Stairway to Heaven n’est pas un plagiat (et ça change tout)






11 Mars 2020

L’affaire opposait le groupe Spirit, auteur du morceau Taurus peu connu jusque-là, au géant du rock Led Zeppelin. Le premier accusait le deuxième d’avoir plagié son morceau Taurus pour écrire les premières notes d’une des chansons les plus connues de l’histoire du rock : Stairway to Heaven. Et Spirit demandait plusieurs millions de dollars de dommages et intérêts à Robert Plant et Jimmy Page. La décision, historique, est tombée le lundi 9 mars 2020.


Pas de plagiat pour Stairway to Heaven

Pixabay/FirmBee
La cour d’appel de San Francisco a rendu son verdict lundi 9 mars 2020 et confirmé le verdict de première instance de Los Angeles : Stairway to Heaven, écrite en 1971, n’est pas un plagiat de Taurus, sortie en 1968. Finalement, le groupe Led Zeppelin sort donc blanchi de cette histoire.

Si le talent de Led Zeppelin est ici confirmé, c’est surtout une victoire pour les musiciens qui risque de créer un précédent important dans le droit américain. Les procès pour plagiat, qui se multiplient depuis des années, deviendront plus compliqués car les juges de San Francisco ont tout simplement annulé celle qu’on appelle la règle du « ratio inverse ».

La fin de la règle d’or à l’heure du numérique

La cour de San Francisco a changé la donne : depuis 43 ans, c’est la règle du ratio inverse qui était en vigueur pour définir si une œuvre est plagiée.
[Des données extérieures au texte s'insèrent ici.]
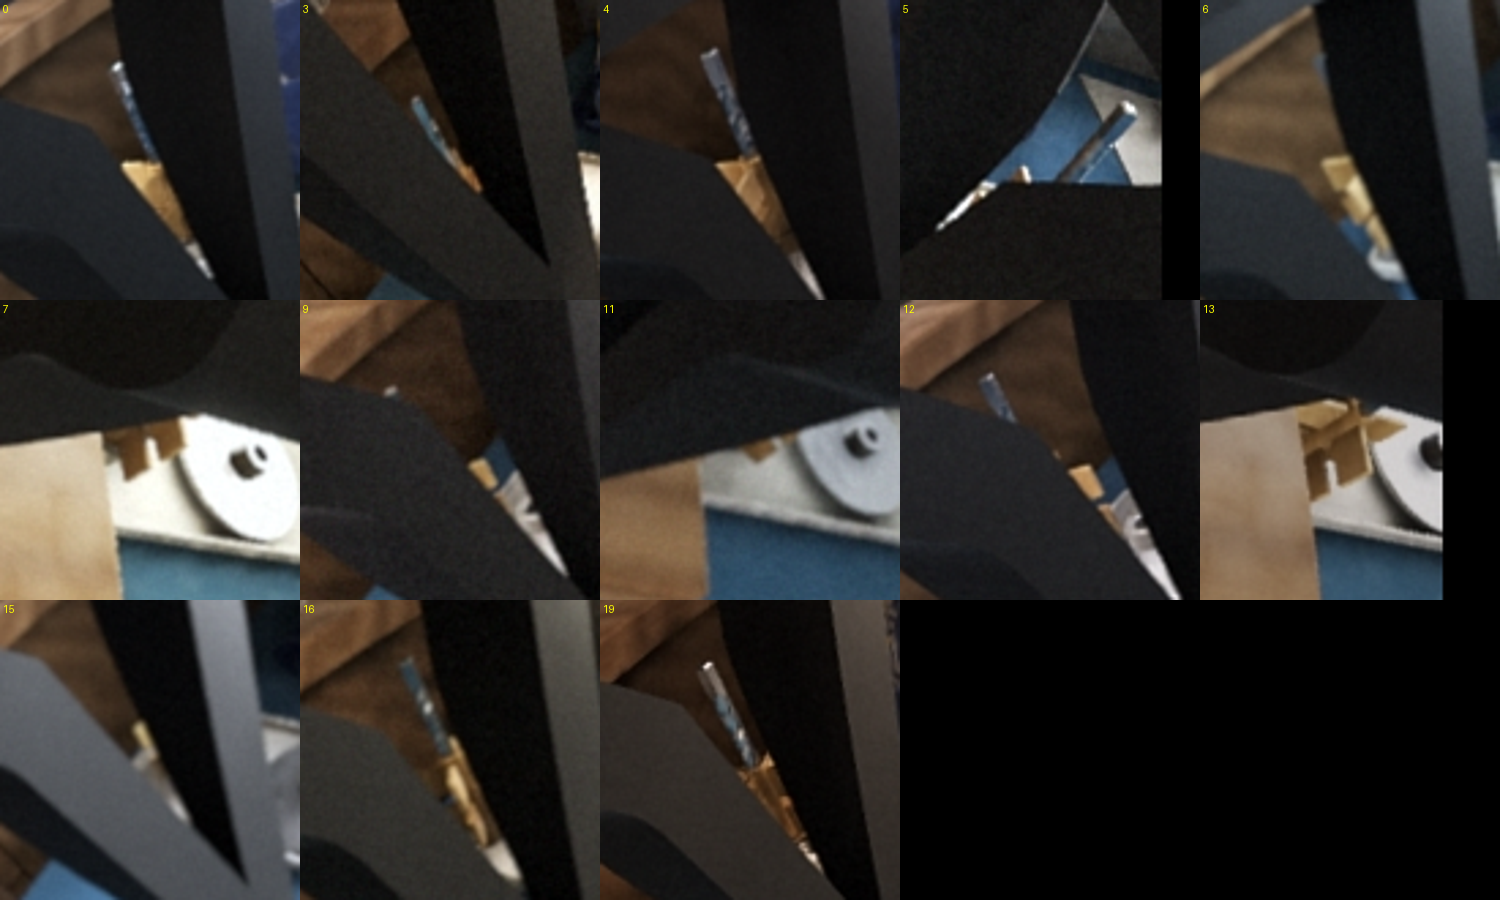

Cette règle stipule qu’il faut prouver que l’accusé a eu accès au travail du plaignant mais, surtout, que plus l’accès à l’œuvre était important, moins la similarité devait être importante pour que le plagiat soit confirmé. Or, à l’heure de Youtube et des plateformes de streaming musical, c’est une règle désuète : toute personne a accès à tout, et il n’est pas rare d’écouter des morceaux au hasard.

Selon les juges, cette règle était inégalitaire car elle avantageait les auteurs les plus connus qui passent, par exemple, en boucle à la radio : il aurait été trop facile pour eux de prouver l’accès à leur œuvre. Finalement, « nous avons plutôt conclu qu'une séquence de quatre notes commune dans le domaine de la musique ne constituait pas l'expression copyrightable d'une chanson », explique la cour, comme le rapporte Variety.